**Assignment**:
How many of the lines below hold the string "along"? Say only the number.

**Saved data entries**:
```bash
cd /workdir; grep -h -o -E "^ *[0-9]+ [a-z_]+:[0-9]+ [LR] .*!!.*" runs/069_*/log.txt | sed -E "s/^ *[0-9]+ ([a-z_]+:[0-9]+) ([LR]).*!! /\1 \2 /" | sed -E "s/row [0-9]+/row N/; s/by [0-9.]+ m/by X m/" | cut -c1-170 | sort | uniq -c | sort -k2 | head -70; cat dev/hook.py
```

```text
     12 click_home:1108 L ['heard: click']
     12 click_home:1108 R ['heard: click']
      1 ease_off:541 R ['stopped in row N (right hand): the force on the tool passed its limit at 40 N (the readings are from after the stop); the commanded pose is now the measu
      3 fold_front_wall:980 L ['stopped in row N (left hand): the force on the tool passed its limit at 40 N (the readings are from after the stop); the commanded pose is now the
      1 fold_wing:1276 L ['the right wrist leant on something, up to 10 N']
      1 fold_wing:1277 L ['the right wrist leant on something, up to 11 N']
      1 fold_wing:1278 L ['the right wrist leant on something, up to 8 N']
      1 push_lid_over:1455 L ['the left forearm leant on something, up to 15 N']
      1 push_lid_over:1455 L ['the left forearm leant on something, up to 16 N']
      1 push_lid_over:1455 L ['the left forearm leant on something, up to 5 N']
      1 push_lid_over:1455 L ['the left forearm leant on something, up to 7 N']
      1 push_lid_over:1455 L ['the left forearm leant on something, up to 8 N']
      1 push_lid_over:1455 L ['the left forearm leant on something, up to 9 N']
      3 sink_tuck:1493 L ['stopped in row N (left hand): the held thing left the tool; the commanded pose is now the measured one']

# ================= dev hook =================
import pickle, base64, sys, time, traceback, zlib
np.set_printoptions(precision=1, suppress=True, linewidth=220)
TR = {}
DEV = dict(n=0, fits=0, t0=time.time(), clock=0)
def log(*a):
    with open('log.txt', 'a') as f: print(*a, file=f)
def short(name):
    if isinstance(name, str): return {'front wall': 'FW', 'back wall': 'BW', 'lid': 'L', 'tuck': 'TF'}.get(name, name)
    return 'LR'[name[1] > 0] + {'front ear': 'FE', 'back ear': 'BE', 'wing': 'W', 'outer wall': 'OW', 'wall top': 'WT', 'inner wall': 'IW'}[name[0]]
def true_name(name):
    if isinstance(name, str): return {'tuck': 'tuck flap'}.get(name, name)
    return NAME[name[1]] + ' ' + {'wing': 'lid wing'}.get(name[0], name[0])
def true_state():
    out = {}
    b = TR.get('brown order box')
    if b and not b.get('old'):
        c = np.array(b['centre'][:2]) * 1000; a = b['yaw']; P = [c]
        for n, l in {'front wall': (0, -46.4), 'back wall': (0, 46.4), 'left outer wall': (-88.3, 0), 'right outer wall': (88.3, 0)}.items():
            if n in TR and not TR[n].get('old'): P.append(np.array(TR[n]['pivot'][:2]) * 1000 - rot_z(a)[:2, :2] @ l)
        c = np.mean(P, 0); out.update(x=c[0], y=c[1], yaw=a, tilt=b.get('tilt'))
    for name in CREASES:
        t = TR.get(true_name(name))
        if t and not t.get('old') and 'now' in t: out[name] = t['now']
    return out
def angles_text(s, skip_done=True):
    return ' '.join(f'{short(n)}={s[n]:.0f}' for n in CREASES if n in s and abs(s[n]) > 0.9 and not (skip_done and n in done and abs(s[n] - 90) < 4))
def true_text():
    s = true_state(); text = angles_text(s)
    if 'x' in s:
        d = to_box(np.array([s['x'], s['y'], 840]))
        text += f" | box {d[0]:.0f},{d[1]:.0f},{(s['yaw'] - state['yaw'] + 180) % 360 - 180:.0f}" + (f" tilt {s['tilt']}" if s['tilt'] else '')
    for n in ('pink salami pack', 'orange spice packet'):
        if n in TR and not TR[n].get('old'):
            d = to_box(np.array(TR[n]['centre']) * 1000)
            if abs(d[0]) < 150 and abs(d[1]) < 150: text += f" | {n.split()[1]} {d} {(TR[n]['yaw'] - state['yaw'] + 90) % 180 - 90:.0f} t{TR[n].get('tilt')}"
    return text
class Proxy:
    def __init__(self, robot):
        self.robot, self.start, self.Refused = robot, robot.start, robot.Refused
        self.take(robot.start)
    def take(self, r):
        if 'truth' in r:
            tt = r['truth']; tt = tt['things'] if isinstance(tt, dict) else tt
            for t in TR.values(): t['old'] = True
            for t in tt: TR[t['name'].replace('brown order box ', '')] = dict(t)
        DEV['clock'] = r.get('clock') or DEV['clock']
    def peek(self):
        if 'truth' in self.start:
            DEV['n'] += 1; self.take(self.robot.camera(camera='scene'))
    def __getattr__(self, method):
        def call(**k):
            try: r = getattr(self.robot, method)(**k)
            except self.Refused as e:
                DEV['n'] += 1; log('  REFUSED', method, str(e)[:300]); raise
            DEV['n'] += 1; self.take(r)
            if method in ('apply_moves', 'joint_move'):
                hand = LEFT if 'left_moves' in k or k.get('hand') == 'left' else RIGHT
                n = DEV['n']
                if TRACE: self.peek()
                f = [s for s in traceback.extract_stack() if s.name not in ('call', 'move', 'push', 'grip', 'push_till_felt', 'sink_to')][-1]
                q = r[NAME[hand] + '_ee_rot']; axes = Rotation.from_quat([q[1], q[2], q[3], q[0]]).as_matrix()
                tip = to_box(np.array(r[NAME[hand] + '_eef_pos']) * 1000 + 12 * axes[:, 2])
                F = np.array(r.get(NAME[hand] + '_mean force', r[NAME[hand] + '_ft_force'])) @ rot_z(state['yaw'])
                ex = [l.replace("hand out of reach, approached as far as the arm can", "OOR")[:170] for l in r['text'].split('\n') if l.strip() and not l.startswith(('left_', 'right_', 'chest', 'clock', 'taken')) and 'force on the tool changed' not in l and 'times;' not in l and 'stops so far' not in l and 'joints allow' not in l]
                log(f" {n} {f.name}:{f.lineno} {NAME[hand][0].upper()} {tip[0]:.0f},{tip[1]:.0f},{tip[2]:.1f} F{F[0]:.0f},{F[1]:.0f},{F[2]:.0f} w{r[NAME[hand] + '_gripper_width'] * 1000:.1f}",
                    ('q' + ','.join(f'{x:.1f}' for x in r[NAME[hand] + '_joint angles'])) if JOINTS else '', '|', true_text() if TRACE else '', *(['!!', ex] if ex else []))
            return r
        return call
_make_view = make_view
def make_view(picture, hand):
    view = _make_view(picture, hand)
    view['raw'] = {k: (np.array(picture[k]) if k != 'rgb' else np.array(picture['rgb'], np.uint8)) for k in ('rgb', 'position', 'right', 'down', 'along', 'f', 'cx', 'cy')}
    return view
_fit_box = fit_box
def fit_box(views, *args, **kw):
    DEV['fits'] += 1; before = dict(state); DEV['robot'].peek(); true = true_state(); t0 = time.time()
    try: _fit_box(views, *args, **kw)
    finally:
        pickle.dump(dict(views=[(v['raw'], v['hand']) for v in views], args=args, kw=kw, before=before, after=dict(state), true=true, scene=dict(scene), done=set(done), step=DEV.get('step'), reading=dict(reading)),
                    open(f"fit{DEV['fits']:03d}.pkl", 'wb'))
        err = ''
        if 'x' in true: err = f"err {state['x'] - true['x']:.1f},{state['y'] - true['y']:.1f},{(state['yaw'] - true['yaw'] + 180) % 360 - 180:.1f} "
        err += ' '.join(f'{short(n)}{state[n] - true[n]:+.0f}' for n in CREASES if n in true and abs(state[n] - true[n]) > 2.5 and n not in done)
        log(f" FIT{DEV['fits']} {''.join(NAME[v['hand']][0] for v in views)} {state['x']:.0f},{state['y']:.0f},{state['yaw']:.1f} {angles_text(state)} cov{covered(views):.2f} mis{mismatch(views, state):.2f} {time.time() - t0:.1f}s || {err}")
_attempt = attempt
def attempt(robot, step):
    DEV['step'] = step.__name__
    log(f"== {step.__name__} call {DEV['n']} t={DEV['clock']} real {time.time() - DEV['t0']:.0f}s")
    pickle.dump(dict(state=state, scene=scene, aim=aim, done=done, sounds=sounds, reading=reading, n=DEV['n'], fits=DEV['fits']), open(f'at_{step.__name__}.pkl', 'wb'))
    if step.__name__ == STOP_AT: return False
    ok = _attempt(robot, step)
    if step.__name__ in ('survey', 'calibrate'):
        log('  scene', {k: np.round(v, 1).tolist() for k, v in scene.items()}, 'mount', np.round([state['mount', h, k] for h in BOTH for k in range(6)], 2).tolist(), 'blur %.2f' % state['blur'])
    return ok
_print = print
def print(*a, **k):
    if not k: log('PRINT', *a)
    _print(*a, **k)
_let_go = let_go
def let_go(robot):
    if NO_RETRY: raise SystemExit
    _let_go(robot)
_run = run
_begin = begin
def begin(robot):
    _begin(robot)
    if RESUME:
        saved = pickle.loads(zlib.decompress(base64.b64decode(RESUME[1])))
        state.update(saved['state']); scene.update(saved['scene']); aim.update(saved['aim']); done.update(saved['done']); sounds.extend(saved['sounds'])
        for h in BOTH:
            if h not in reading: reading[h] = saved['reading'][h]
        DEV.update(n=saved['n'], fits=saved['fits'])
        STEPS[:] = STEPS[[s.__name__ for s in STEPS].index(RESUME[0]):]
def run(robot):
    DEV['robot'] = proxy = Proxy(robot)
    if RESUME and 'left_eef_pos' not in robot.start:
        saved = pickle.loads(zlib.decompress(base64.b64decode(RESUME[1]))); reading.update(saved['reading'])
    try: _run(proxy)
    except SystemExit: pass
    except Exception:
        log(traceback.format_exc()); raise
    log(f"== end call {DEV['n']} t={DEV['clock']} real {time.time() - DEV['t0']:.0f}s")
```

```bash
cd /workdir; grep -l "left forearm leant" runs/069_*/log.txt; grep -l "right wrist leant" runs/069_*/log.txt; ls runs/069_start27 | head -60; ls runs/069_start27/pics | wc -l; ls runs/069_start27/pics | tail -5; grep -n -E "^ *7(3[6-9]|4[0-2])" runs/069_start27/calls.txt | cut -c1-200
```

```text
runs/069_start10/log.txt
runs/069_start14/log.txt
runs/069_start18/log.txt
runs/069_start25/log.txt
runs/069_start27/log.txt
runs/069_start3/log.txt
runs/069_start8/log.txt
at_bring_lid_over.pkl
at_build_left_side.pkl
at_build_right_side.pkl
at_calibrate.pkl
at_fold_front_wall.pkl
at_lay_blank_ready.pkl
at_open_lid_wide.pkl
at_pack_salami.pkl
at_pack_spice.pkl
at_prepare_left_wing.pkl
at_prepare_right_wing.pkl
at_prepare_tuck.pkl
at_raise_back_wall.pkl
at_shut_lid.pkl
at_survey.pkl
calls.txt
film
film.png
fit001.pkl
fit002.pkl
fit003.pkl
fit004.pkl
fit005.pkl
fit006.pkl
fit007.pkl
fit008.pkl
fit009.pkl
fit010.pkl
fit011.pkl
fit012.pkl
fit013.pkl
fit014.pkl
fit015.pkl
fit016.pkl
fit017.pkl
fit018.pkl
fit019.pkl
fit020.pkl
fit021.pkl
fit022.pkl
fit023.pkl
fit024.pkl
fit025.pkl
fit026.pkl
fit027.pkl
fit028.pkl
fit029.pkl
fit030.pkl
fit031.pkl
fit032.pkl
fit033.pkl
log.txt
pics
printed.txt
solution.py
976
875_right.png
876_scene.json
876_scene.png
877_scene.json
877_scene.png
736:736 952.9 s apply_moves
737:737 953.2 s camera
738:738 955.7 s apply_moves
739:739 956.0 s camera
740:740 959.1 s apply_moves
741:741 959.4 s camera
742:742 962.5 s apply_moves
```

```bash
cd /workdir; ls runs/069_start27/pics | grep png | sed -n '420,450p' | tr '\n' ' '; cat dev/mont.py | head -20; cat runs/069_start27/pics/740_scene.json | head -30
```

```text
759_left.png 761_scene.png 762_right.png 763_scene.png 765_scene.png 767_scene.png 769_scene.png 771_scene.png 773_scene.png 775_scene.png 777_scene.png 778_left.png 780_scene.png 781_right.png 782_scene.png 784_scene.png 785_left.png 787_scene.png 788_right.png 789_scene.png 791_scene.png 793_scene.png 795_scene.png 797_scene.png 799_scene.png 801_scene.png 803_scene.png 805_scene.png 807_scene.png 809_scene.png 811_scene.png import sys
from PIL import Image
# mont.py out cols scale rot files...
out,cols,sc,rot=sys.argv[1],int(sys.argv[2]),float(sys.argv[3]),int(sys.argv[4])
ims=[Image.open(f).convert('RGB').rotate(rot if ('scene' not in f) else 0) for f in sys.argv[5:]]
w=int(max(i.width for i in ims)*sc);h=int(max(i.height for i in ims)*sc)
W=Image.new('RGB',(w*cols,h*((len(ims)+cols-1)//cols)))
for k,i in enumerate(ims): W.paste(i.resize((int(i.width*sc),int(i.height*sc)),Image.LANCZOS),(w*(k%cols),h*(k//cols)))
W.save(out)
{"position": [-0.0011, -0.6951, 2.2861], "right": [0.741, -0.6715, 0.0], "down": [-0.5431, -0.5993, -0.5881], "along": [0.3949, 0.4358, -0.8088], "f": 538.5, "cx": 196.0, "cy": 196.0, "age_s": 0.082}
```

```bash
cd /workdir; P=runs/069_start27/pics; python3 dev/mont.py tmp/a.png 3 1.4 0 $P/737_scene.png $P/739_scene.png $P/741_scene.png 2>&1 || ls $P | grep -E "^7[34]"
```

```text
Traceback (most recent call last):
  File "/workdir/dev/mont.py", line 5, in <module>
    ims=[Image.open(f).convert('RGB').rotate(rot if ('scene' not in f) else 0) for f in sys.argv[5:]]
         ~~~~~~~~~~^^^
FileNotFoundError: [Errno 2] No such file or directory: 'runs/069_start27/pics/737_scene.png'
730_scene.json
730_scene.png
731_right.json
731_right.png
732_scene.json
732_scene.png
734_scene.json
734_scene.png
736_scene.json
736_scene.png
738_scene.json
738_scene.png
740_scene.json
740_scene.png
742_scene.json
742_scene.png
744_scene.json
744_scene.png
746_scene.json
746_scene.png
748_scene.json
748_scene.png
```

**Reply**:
2